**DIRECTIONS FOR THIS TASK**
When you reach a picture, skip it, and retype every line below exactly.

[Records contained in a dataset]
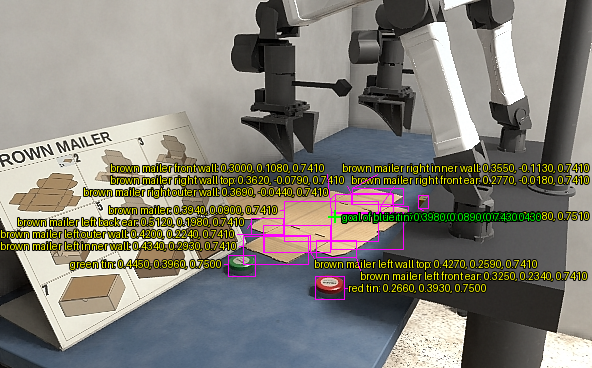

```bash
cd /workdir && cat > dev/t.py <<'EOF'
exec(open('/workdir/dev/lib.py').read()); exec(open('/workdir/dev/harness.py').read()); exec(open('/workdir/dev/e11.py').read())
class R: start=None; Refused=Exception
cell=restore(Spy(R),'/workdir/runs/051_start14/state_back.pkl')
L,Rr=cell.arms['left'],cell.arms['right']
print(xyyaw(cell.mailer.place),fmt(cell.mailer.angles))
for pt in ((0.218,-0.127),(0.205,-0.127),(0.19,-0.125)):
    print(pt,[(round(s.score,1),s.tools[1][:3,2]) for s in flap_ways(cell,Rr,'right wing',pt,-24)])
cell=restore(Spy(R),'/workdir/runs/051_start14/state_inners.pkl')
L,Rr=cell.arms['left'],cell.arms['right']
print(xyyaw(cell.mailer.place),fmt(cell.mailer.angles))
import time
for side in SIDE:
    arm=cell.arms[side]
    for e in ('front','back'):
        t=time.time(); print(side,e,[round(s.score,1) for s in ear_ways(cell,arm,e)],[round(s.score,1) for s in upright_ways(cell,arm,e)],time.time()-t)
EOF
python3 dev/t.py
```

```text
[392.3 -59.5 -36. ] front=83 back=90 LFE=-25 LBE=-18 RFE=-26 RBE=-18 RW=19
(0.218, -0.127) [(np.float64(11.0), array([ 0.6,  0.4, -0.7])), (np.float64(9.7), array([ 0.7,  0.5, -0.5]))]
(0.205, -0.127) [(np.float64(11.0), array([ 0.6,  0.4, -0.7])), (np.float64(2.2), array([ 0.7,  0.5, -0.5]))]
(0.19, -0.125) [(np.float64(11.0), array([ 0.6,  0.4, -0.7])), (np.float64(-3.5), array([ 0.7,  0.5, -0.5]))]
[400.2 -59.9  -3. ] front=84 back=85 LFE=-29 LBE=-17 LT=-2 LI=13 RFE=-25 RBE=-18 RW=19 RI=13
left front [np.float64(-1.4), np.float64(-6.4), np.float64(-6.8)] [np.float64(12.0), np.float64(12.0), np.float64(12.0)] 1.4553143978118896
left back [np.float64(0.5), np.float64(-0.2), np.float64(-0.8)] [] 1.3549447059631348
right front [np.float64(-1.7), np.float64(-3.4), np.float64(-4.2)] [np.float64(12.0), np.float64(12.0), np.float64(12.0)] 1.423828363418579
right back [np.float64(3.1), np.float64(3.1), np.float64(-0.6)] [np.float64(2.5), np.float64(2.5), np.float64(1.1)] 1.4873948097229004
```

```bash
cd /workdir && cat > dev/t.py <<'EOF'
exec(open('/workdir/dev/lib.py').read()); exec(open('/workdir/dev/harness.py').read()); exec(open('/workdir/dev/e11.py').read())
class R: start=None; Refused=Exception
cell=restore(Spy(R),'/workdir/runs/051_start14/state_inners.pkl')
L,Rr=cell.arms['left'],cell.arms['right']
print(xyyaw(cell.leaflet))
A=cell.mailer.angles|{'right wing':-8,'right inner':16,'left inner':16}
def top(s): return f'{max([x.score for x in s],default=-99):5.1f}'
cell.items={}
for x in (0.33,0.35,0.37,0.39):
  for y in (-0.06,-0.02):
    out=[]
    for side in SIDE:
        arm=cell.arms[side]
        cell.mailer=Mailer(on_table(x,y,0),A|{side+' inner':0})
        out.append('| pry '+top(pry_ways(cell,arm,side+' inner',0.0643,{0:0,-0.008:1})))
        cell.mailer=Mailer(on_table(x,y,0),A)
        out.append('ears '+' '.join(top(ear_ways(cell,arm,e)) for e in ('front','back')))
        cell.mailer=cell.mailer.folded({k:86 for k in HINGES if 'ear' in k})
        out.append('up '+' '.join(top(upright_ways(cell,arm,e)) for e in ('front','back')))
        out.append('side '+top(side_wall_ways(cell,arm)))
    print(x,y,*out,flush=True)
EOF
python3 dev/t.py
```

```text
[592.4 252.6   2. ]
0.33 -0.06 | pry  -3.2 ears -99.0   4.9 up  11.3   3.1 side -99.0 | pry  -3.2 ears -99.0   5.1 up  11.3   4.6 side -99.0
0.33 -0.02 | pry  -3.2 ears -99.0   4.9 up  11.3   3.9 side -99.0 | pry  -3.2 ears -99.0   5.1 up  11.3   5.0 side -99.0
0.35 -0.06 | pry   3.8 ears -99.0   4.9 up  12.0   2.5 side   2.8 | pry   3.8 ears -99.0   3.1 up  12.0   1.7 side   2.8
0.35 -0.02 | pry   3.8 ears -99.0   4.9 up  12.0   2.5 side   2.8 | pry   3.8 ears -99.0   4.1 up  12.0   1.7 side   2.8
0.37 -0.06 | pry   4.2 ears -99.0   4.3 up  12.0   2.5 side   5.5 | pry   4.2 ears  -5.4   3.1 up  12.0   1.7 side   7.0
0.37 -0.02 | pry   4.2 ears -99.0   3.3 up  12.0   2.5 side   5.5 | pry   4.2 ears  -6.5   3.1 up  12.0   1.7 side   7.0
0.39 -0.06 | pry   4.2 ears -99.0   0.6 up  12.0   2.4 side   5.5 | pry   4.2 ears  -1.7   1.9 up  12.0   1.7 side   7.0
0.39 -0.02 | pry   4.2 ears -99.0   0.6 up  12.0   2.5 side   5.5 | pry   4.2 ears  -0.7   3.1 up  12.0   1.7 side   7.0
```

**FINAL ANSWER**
```bash
cd /workdir && cat > dev/t.py <<'EOF'
exec(open('/workdir/dev/lib.py').read()); exec(open('/workdir/dev/harness.py').read()); exec(open('/workdir/dev/e11.py').read())
class R: start=None; Refused=Exception
cell=restore(Spy(R),'/workdir/runs/051_start14/state_back.pkl')
L,Rr=cell.arms['left'],cell.arms['right']
print(xyyaw(cell.mailer.place),fmt(cell.mailer.angles))
for pt in ((0.218,-0.127),(0.205,-0.127),(0.19,-0.125)):
    print(pt,[(round(s.score,1),s.tools[1][:3,2]) for s in flap_ways(cell,Rr,'right wing',pt,-24)])
cell=restore(Spy(R),'/workdir/runs/051_start14/state_inners.pkl')
L,Rr=cell.arms['left'],cell.arms['right']
print(xyyaw(cell.mailer.place),fmt(cell.mailer.angles))
import time
for side in SIDE:
    arm=cell.arms[side]
    for e in ('front','back'):
        t=time.time(); print(side,e,[round(s.score,1) for s in ear_ways(cell,arm,e)],[round(s.score,1) for s in upright_ways(cell,arm,e)],time.time()-t)
EOF
python3 dev/t.py
```

```text
[392.3 -59.5 -36. ] front=83 back=90 LFE=-25 LBE=-18 RFE=-26 RBE=-18 RW=19
(0.218, -0.127) [(np.float64(11.0), array([ 0.6,  0.4, -0.7])), (np.float64(9.7), array([ 0.7,  0.5, -0.5]))]
(0.205, -0.127) [(np.float64(11.0), array([ 0.6,  0.4, -0.7])), (np.float64(2.2), array([ 0.7,  0.5, -0.5]))]
(0.19, -0.125) [(np.float64(11.0), array([ 0.6,  0.4, -0.7])), (np.float64(-3.5), array([ 0.7,  0.5, -0.5]))]
[400.2 -59.9  -3. ] front=84 back=85 LFE=-29 LBE=-17 LT=-2 LI=13 RFE=-25 RBE=-18 RW=19 RI=13
left front [np.float64(-1.4), np.float64(-6.4), np.float64(-6.8)] [np.float64(12.0), np.float64(12.0), np.float64(12.0)] 1.4553143978118896
left back [np.float64(0.5), np.float64(-0.2), np.float64(-0.8)] [] 1.3549447059631348
right front [np.float64(-1.7), np.float64(-3.4), np.float64(-4.2)] [np.float64(12.0), np.float64(12.0), np.float64(12.0)] 1.423828363418579
right back [np.float64(3.1), np.float64(3.1), np.float64(-0.6)] [np.float64(2.5), np.float64(2.5), np.float64(1.1)] 1.4873948097229004
```

```bash
cd /workdir && cat > dev/t.py <<'EOF'
exec(open('/workdir/dev/lib.py').read()); exec(open('/workdir/dev/harness.py').read()); exec(open('/workdir/dev/e11.py').read())
class R: start=None; Refused=Exception
cell=restore(Spy(R),'/workdir/runs/051_start14/state_inners.pkl')
L,Rr=cell.arms['left'],cell.arms['right']
print(xyyaw(cell.leaflet))
A=cell.mailer.angles|{'right wing':-8,'right inner':16,'left inner':16}
def top(s): return f'{max([x.score for x in s],default=-99):5.1f}'
cell.items={}
for x in (0.33,0.35,0.37,0.39):
  for y in (-0.06,-0.02):
    out=[]
    for side in SIDE:
        arm=cell.arms[side]
        cell.mailer=Mailer(on_table(x,y,0),A|{side+' inner':0})
        out.append('| pry '+top(pry_ways(cell,arm,side+' inner',0.0643,{0:0,-0.008:1})))
        cell.mailer=Mailer(on_table(x,y,0),A)
        out.append('ears '+' '.join(top(ear_ways(cell,arm,e)) for e in ('front','back')))
        cell.mailer=cell.mailer.folded({k:86 for k in HINGES if 'ear' in k})
        out.append('up '+' '.join(top(upright_ways(cell,arm,e)) for e in ('front','back')))
        out.append('side '+top(side_wall_ways(cell,arm)))
    print(x,y,*out,flush=True)
EOF
python3 dev/t.py
```

```text
[592.4 252.6   2. ]
0.33 -0.06 | pry  -3.2 ears -99.0   4.9 up  11.3   3.1 side -99.0 | pry  -3.2 ears -99.0   5.1 up  11.3   4.6 side -99.0
0.33 -0.02 | pry  -3.2 ears -99.0   4.9 up  11.3   3.9 side -99.0 | pry  -3.2 ears -99.0   5.1 up  11.3   5.0 side -99.0
0.35 -0.06 | pry   3.8 ears -99.0   4.9 up  12.0   2.5 side   2.8 | pry   3.8 ears -99.0   3.1 up  12.0   1.7 side   2.8
0.35 -0.02 | pry   3.8 ears -99.0   4.9 up  12.0   2.5 side   2.8 | pry   3.8 ears -99.0   4.1 up  12.0   1.7 side   2.8
0.37 -0.06 | pry   4.2 ears -99.0   4.3 up  12.0   2.5 side   5.5 | pry   4.2 ears  -5.4   3.1 up  12.0   1.7 side   7.0
0.37 -0.02 | pry   4.2 ears -99.0   3.3 up  12.0   2.5 side   5.5 | pry   4.2 ears  -6.5   3.1 up  12.0   1.7 side   7.0
0.39 -0.06 | pry   4.2 ears -99.0   0.6 up  12.0   2.4 side   5.5 | pry   4.2 ears  -1.7   1.9 up  12.0   1.7 side   7.0
0.39 -0.02 | pry   4.2 ears -99.0   0.6 up  12.0   2.5 side   5.5 | pry   4.2 ears  -0.7   3.1 up  12.0   1.7 side   7.0
```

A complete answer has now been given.